On returning to the Squadron he told me that he had asked the MO how to lose weight and get fit. The MO's response was, "Which do you want, Mike? You want to lose weight or get fit?"
Mike was puzzled, "Are they not one and the same thing?"
The MO laughed and said, "They are completely different. There are Rugby players out there who are fat but fit as fleas. There are also thin guys who are extremely unfit. Choose."

There is, on 'Facebook', a dear soul who has a myriad children and yet is superbly fit.

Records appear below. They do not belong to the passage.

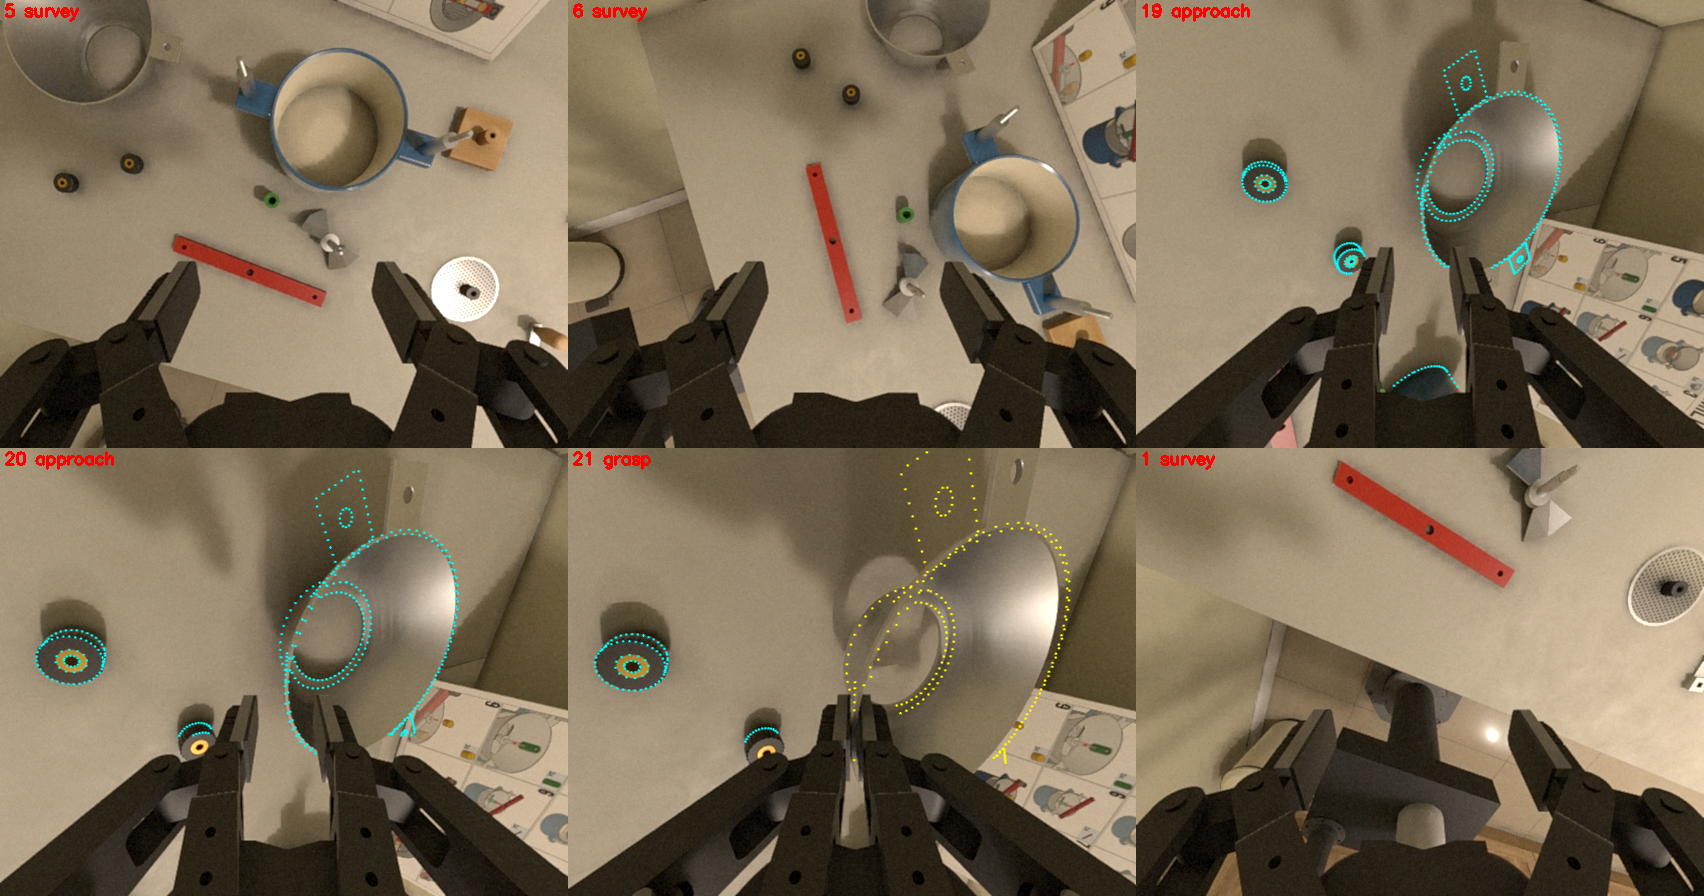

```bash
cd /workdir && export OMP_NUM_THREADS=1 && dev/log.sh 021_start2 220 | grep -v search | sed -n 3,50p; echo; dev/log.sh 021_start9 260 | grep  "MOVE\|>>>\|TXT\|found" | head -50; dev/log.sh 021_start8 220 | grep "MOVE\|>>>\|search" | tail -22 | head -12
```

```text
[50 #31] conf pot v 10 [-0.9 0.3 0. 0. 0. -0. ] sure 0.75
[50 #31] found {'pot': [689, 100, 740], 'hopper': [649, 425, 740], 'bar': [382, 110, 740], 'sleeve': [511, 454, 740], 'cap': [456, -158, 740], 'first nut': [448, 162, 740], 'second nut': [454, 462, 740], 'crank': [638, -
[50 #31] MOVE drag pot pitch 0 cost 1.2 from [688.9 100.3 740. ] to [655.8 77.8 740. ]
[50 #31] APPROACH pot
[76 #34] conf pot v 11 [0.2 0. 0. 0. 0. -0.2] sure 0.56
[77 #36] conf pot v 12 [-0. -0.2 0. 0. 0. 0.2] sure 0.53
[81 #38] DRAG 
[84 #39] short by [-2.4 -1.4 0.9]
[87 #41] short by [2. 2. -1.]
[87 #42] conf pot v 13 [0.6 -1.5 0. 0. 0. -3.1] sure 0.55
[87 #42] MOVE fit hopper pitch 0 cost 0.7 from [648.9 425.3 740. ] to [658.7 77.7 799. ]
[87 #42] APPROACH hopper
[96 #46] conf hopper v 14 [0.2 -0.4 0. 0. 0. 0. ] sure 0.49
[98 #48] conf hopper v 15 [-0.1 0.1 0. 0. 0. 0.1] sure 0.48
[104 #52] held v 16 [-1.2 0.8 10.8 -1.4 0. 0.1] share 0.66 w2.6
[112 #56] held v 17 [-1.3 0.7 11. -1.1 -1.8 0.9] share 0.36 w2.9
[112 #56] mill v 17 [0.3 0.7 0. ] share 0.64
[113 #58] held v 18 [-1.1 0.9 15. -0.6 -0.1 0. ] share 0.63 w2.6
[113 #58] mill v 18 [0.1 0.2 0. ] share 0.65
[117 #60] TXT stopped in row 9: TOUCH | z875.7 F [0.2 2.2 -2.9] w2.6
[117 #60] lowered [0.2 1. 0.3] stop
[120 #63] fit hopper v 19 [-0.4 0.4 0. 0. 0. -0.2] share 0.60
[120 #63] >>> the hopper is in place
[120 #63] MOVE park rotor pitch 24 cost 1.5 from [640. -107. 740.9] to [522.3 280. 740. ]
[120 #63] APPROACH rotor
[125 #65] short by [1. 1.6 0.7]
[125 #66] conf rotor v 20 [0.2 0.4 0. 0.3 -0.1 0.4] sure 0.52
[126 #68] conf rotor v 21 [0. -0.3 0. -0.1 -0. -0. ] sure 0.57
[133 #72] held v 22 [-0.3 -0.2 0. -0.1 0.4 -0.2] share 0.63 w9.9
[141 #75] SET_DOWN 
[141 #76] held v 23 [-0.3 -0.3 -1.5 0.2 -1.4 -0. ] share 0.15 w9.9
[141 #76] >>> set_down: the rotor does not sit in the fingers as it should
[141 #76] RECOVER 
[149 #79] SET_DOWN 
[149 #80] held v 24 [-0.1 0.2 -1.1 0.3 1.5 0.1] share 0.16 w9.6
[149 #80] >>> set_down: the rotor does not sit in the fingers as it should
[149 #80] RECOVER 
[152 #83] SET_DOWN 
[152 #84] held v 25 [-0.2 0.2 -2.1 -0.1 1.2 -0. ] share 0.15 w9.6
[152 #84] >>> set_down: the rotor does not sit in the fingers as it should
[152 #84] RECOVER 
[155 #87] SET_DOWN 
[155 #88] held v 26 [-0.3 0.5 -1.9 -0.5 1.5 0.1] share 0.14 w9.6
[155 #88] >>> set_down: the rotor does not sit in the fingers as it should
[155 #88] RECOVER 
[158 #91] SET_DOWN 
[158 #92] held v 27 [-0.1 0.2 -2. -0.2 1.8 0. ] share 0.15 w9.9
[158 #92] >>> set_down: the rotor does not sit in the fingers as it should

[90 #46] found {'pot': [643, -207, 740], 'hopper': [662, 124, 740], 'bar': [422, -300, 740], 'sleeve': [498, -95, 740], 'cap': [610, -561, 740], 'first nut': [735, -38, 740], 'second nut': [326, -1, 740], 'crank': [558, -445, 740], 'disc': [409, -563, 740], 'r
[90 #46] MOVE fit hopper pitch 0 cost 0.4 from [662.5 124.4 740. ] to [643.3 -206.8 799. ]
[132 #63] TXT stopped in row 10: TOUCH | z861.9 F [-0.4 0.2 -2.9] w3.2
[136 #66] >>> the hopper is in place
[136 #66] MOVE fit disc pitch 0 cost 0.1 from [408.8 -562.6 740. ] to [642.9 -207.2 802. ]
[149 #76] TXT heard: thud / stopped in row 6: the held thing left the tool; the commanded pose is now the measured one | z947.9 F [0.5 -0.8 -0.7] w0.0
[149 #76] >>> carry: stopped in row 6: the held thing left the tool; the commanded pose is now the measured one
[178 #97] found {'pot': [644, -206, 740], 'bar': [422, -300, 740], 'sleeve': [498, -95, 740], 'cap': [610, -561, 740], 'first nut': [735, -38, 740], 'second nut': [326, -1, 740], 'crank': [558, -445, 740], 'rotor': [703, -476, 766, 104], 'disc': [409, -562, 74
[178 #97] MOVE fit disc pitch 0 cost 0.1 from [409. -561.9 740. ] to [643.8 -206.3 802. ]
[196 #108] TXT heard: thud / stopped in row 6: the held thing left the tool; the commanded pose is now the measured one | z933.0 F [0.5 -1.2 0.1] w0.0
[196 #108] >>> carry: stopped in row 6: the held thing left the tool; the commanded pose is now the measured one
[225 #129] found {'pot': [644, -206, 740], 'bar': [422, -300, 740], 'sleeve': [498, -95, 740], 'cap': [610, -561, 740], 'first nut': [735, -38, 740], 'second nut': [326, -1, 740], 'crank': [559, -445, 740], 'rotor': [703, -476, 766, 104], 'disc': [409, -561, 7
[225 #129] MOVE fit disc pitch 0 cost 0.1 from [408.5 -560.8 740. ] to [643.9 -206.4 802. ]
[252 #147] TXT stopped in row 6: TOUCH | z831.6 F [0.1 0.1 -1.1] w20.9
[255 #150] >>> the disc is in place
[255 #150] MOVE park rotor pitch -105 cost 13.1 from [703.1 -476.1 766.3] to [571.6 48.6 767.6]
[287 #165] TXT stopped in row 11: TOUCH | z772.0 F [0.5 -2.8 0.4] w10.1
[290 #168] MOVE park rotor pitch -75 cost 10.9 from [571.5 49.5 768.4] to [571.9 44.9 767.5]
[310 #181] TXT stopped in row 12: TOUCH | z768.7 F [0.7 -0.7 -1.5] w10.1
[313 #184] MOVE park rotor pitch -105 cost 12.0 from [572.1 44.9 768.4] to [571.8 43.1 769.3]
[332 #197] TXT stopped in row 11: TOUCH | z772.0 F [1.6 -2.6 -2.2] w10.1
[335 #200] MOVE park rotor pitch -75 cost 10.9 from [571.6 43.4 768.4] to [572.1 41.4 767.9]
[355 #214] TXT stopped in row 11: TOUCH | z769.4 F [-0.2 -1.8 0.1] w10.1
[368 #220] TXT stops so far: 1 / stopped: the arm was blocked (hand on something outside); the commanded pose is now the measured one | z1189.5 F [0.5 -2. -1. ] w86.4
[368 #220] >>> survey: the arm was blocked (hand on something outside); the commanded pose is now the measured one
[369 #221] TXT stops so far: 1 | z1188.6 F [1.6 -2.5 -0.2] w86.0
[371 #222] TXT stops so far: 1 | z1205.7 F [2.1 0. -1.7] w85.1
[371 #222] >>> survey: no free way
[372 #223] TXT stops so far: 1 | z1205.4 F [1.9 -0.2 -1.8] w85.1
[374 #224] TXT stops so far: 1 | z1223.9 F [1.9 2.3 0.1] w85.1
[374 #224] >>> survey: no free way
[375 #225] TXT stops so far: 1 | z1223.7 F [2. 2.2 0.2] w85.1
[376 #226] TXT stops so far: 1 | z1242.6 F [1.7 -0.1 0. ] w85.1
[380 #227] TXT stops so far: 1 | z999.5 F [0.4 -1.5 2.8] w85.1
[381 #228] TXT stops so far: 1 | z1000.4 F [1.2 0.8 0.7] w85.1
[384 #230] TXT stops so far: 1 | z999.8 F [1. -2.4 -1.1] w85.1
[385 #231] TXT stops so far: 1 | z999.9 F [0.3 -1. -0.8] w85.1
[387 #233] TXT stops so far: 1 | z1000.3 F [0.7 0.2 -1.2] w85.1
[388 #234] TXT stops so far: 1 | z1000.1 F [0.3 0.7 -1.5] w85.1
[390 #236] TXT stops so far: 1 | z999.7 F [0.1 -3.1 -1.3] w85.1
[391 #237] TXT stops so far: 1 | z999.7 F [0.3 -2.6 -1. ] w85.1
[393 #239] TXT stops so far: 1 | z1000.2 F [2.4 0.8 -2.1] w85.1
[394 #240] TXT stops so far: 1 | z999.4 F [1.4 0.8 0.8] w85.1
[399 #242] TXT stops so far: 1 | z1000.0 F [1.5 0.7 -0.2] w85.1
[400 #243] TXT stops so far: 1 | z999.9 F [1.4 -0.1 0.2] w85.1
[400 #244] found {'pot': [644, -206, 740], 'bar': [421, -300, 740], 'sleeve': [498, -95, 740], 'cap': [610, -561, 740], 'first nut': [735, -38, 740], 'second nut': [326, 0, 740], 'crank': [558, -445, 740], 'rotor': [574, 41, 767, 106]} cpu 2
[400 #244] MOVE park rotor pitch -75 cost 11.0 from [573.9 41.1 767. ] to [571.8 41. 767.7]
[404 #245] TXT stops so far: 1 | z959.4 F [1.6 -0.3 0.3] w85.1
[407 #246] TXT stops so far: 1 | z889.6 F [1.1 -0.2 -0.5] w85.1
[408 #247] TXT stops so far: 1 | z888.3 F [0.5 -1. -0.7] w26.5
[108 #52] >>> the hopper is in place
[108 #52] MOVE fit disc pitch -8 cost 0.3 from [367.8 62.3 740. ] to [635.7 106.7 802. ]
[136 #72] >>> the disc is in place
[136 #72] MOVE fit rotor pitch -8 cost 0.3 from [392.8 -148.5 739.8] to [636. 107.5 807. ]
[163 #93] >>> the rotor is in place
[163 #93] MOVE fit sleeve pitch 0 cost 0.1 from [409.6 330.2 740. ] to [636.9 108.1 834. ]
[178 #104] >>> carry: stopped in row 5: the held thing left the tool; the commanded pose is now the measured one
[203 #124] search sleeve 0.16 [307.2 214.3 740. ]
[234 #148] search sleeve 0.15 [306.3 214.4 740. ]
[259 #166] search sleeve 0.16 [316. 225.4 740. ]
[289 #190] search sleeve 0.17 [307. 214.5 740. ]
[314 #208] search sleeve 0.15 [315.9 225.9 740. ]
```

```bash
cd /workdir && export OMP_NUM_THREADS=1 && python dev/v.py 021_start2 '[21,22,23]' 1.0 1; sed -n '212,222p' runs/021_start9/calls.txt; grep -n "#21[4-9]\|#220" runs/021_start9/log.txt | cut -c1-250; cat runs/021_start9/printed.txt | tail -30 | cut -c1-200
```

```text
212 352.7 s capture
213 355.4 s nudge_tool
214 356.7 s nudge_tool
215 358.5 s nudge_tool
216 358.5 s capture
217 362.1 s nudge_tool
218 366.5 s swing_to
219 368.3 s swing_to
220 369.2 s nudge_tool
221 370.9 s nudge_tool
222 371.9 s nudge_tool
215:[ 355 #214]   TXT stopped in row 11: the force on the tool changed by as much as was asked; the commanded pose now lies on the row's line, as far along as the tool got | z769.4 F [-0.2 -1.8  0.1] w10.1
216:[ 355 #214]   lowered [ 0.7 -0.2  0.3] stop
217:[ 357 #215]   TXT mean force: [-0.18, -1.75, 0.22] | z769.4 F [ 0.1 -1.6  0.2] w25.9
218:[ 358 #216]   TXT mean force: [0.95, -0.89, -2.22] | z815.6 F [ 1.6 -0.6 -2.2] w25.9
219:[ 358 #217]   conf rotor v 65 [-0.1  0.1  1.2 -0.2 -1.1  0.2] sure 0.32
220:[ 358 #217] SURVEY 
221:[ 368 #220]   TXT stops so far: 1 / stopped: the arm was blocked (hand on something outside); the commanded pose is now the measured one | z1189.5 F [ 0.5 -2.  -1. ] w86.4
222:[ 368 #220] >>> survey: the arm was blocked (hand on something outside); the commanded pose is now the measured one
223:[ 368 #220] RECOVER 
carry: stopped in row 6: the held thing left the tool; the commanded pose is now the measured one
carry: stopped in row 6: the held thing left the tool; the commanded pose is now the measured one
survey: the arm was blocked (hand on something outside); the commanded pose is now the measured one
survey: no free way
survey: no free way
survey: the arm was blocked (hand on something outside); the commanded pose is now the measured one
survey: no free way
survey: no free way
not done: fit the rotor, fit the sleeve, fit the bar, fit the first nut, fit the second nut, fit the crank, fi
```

Up until a short time ago, when an operation stopped her, she was also doing these 'Spartan' competitions and running through mud and stuff.
Now she is working hard to get herself back to supreme fitness in a pre-operation condition.
Stirling lady.

Another person on 'Facebook' is of similar ilk but, instead of doing physical competitions involving ropes, nets, sundry obstacles and mud, works strenuously hard to appear in competitions of a rather more glamorous nature. She is slim, shapely and stunning. She also has children.

Where do these people get the time?
There is, obviously, the same number of hours in each day for them as there is for everyone else and yet...

I am in awe of these souls.

I am in awe especially now when I have decided, at long last, to lose weight.
You might say, and quite rightly so, too, that at my age it is all a bit pointless. The probability is that I have little time remaining to me so why not continue in my current lifestyle and enjoy myself?

In 1970 I stopped drinking alcohol. Did I feel better for it? Was my wallet fatter as a result? Neither of these things was obvious.
I received a lot of abuse for not drinking. Comments like, "Do you make your own dresses?" were commonplace especially in the Sergeant's Mess where you were expected to drink yourself into a stupor frequently.
Apparently only real men drink.

In 1997 my youngest son, he was four, asked me to stop smoking. He said that he did not want me to die. A commendable suggestion that enticed me into screwing up my cigarette packet and hurling it into the bin with the oath, "No more!"
I have not smoked since.
Do I feel better for it? Is my wallet fatter? No. Neither of these things were apparent.
Am I fatter? Oh, yes!

The other morning I entered the bathroom and then, as one does, removed my clothing. Not a pretty sight, you might agree. My wife is made of strong stuff!
Looking in the mirror it dawned on me that, many years ago, I had a six-pack. Now I have a layer of fat that obscures it.
I worked out that I am carrying about twenty-five two pound bags of sugar around with me and tried to imagine holding that much sugar in my ams and then going up the stairs.

As a result of that I have started a diet. There are many diets out there and some are, undoubtedly, better than others.
The one I have selected is to go without potatoes (including chips!), bread, rice and to have all my meat and fish grilled, baked, roasted or steamed.
Some people have given me various advice - including moderation, but my mind is made up. This is how it will be initially. Perhaps, later, it may be modified, perhaps not. We shall see.

Getting fitter?
I already have the biggest keyboard I can find.